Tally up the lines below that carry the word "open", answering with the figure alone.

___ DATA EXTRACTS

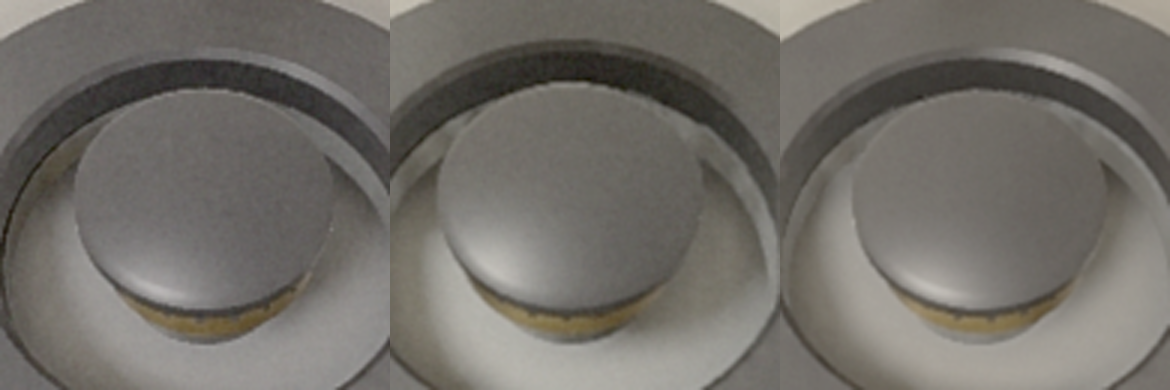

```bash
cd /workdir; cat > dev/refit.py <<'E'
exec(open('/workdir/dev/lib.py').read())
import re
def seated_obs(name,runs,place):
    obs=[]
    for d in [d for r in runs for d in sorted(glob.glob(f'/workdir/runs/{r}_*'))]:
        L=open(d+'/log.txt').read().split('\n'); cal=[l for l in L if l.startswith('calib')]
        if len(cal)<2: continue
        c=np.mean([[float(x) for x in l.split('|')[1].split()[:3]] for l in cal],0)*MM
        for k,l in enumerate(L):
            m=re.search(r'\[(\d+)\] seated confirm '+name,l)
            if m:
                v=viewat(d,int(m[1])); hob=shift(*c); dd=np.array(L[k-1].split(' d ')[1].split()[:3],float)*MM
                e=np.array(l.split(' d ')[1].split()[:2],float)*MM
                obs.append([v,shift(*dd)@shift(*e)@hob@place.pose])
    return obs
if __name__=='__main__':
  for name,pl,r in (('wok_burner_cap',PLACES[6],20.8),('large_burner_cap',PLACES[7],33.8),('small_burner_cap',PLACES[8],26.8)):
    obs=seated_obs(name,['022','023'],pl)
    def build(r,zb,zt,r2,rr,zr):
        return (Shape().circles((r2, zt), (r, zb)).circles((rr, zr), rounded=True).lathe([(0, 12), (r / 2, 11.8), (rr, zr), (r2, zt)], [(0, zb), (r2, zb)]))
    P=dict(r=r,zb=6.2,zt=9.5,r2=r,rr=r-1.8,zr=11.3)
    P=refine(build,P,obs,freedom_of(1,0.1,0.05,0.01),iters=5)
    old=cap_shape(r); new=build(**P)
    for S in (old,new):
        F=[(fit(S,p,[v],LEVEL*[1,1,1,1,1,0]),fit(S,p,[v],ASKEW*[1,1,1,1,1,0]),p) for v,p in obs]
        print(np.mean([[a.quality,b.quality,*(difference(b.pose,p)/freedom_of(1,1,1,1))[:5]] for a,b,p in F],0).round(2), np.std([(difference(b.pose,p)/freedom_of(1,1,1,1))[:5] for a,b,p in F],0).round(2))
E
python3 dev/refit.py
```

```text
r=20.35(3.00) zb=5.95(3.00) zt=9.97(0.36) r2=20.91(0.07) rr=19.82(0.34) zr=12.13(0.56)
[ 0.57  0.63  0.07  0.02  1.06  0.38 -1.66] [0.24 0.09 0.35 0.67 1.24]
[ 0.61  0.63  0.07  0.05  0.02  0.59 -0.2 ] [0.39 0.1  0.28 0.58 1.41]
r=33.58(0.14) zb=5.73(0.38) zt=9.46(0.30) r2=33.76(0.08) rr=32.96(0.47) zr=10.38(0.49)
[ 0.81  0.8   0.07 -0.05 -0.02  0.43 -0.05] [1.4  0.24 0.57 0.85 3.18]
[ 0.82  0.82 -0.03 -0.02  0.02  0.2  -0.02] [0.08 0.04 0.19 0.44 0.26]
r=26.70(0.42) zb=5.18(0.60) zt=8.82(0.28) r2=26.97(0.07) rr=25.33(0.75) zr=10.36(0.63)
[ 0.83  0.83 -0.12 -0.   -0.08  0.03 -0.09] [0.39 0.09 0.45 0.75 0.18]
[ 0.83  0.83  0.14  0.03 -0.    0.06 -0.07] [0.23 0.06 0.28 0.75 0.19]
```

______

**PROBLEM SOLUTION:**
2